1. Saving meterials and reducing cost for it does not need a long shaft or a water-proofed enamel wire of high insulation;

2. Reducing energy consumption, for it avoids the energy consumption caused by a long shaft and prevents a decreasing in motor efficiency caused by a motor immersed in a liquid;

3. Convenience in assembling, disassembling for it does not need a complicated assembling and adjusting of a long shaft;

4. High suitability for the pump with a long shaft can not be employed in a well of a larger curvature and the wet type submersible motor pump is unsuitable for a deep well with a high sand-carrying capacity while the present pump assembly is able to operate either in a well with a larger curving axis or in a well with a high sand-carrying capacity without special wear means.

5. Simple in construction and in fabricating technology;

6. Appropriateness in use. A pump set with a long shaft can not be employed serially and a motor in the existing wet-type submersible motor pumps is mounted on the bottom to admit the water to come in from the sides all around the pumps in its middle portion so that they cannot be used serially. The utilization in a serial form is the most reasonable and scientific way in pumping water from a deep well which can substantially reduce the cost and prolong the service life. The pump according to the present inven­tion is particularly designed to be utilized in a serial form;

7. Reasonable design. Since the water flows through the inner shell of the motor, the cooling condition of the motor tends to be more suitable.

[0046] The all-day submersible motor pump according to the present invention if generalized may save a large amount of electrical energy, many labours and materials which are spent for repairing traditional submersible motor pumps. Moreover, it can be used to replace the existing deep well pumps of other types.

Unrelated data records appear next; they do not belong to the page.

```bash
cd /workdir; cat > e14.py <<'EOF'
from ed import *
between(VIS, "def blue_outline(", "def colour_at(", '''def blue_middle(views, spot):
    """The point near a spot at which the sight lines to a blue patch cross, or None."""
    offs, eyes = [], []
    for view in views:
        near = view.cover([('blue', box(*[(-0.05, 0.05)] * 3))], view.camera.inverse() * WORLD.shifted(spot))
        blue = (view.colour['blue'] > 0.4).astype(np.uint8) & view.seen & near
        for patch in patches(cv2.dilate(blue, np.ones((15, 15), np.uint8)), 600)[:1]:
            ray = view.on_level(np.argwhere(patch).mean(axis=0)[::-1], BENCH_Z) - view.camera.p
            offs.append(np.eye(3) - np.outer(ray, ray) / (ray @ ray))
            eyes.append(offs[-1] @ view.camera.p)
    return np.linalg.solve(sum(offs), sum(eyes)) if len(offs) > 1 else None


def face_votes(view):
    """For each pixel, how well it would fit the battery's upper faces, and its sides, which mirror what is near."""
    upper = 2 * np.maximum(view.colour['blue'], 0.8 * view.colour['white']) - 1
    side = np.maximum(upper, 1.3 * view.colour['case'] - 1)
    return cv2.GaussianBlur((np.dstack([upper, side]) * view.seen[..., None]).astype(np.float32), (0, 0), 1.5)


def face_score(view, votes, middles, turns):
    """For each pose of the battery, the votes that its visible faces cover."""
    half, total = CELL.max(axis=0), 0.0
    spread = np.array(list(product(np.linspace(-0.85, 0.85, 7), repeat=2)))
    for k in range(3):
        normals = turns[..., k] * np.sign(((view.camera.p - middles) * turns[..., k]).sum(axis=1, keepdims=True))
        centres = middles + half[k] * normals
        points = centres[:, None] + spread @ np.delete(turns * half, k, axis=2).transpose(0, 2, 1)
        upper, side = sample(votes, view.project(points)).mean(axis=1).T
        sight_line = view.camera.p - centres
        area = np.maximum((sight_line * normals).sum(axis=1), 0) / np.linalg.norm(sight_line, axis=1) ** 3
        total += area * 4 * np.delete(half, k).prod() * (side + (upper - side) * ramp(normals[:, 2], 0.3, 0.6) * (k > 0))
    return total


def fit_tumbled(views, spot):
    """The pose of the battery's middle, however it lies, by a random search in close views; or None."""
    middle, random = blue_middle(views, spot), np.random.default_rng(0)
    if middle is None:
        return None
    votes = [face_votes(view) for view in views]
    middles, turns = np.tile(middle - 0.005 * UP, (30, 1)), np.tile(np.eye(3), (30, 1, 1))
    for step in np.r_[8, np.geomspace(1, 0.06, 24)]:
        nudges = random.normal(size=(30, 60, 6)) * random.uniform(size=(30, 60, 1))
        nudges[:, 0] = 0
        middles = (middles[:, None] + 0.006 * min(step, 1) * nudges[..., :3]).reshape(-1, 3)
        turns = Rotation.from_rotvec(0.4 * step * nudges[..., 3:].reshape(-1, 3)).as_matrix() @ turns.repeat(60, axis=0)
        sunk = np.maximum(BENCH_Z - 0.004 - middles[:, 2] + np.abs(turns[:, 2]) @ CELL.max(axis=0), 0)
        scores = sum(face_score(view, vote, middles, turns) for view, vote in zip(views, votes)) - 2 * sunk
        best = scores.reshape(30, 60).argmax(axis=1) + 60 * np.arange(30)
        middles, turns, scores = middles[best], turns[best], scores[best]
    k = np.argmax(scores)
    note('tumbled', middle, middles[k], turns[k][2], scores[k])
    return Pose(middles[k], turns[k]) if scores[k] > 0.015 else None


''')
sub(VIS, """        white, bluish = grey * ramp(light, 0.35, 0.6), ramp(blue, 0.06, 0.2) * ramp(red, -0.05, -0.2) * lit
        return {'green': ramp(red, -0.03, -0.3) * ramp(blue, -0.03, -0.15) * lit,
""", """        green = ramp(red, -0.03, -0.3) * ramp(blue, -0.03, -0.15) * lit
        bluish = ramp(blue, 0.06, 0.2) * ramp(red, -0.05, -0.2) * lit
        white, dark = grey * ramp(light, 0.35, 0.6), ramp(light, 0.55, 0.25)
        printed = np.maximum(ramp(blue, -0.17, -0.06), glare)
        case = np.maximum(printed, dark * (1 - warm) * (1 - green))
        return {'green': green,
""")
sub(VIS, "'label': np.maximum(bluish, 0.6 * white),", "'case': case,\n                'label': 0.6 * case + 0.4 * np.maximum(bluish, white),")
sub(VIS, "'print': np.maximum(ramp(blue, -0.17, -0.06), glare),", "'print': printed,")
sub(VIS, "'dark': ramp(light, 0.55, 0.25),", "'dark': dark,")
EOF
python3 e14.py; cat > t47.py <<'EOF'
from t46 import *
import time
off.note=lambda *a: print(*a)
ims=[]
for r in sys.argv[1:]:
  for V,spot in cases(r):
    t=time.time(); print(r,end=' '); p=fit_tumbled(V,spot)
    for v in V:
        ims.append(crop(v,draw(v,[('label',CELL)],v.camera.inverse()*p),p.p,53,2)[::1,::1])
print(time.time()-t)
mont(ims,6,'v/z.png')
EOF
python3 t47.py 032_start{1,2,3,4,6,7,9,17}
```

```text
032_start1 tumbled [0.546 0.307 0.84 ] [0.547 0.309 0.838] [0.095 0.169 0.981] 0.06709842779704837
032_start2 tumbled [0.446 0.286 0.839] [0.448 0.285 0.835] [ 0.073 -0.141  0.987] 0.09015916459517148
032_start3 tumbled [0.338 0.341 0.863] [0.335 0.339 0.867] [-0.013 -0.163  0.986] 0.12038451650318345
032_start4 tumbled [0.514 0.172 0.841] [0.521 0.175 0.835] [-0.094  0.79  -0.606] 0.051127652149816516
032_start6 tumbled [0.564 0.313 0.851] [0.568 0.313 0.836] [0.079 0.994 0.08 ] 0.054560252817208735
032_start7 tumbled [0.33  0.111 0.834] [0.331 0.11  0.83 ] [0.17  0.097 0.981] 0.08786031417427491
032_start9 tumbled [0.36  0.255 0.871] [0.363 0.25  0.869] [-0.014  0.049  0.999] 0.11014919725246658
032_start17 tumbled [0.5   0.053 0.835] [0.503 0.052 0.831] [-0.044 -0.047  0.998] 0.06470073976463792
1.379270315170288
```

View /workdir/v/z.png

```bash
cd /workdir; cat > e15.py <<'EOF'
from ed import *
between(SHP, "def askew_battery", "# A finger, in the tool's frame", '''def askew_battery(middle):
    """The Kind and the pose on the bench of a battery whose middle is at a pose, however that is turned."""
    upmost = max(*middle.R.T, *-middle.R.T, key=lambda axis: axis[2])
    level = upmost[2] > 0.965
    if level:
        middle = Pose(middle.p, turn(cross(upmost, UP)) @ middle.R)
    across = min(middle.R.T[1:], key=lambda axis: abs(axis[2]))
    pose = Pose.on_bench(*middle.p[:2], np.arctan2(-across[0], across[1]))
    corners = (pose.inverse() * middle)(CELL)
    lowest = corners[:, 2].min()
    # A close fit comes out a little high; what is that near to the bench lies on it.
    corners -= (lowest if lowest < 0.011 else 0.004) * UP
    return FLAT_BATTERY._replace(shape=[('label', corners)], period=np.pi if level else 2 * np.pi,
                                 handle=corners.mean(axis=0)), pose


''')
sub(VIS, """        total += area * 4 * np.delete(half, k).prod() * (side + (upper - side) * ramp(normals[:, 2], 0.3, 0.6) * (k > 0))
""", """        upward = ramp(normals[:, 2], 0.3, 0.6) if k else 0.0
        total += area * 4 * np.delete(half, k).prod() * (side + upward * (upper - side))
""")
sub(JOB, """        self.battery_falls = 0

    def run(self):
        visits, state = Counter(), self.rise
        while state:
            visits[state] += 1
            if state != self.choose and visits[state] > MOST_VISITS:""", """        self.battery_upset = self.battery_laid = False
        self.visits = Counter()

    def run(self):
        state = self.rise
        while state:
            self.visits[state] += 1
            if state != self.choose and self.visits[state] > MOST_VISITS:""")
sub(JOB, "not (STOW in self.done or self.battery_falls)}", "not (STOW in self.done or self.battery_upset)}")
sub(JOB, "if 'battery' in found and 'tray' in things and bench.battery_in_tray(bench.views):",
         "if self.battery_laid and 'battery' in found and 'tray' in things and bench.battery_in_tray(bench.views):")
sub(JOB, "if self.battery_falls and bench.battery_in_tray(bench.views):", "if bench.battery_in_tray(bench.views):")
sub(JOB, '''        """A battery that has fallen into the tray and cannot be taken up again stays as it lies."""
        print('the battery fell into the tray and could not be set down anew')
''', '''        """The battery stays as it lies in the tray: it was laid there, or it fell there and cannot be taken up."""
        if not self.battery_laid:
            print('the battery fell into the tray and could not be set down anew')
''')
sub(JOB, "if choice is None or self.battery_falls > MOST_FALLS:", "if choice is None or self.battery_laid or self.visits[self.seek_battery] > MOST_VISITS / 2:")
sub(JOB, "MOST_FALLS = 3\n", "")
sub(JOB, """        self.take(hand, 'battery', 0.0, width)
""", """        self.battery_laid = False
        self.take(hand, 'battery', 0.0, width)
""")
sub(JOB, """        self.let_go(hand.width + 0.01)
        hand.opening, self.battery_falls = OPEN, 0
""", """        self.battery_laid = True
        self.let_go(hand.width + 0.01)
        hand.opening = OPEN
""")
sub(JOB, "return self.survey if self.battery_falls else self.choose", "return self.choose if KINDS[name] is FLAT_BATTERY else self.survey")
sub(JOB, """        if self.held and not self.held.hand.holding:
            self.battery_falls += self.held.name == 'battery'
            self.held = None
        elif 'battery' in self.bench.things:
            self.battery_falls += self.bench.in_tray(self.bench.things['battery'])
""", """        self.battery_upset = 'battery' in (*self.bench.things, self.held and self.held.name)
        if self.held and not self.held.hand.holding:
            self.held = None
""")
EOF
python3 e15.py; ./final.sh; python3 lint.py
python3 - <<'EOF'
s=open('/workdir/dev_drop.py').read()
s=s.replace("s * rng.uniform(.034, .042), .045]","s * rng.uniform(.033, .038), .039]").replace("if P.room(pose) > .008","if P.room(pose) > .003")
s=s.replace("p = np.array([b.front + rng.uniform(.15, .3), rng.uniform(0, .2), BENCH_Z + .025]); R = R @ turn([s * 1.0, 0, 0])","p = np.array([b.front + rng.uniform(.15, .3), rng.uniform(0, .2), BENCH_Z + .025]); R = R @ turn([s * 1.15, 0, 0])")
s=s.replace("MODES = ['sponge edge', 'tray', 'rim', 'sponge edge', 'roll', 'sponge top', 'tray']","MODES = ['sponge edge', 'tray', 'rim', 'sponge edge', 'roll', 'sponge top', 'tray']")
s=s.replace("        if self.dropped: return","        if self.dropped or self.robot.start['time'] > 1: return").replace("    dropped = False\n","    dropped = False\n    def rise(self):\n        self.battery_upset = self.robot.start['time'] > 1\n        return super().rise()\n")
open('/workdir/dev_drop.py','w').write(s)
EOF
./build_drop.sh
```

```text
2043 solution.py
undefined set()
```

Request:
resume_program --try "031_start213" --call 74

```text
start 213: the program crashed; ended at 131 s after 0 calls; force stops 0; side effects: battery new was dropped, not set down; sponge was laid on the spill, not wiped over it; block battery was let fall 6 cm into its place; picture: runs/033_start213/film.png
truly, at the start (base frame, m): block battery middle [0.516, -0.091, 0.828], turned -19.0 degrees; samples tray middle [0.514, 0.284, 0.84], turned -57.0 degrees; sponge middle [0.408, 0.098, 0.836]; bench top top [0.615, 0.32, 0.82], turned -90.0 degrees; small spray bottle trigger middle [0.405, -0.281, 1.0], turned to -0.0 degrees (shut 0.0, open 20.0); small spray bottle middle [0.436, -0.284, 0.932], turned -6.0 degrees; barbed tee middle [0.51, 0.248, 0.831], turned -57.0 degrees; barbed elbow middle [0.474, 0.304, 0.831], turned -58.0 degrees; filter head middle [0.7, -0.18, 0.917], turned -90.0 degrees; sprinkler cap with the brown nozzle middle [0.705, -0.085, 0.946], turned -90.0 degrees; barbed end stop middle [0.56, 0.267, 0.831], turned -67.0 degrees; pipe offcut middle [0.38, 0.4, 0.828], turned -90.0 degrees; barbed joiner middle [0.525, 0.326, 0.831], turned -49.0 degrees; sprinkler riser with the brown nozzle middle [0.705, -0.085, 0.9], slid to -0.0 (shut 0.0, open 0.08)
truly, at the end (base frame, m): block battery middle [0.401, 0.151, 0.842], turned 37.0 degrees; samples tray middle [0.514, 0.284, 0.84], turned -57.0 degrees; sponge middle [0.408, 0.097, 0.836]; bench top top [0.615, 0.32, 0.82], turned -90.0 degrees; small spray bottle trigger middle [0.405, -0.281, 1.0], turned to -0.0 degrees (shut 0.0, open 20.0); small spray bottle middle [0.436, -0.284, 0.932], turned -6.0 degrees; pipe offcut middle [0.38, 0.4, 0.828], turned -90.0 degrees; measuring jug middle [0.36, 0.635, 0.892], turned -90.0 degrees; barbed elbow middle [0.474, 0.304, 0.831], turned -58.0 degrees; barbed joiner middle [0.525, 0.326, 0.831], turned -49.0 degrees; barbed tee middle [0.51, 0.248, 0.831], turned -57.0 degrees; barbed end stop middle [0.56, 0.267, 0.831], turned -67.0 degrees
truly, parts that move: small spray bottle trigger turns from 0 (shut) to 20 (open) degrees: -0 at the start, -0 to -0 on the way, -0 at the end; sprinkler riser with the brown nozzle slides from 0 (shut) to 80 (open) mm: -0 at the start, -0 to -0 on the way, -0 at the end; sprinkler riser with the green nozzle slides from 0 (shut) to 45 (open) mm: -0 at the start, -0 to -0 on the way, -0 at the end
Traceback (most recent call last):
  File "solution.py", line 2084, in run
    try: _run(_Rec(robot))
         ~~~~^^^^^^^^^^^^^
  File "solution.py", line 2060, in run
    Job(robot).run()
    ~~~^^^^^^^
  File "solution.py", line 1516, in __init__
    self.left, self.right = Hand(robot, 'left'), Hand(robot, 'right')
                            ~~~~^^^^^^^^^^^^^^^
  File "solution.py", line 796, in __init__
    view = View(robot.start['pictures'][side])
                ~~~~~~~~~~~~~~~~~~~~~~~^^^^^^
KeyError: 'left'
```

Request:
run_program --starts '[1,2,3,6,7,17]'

[0047] The features disclosed in the foregoing description, in the claims and/or in the accompanying drawings may, both separately and in any combination thereof, be material for realising the invention in diverse forms thereof.

Claims

1. An all-dry submersible motorpump comprising a motor within a motor room, a vertical rotary shaft driven by the motor and connected to a pump means, an air chamber posi­tioned between the motor room and the water pump means, a radial airtight disc provided between the motor room and the air chamber with a central hole for passing through the vertical rotary shaft, and a concordant seal means arranged below the disc and arround the central hole, wherein said concordant seal means comprises a shaft fluid-seal means and a pressure equalizing means, said shaft fluid-seal means further comprising a sealing tube and a sealing cup arranged concentrically with the rotary shaft and adapted to rotate relatively, said cup being filled with a certain amount of sealing liquid, and said pressure equalizing means comprising an air envelope the outer surface of which being exposed to the pressure of the air chamber and having an opening through which the air envelope communicates only with the motor room.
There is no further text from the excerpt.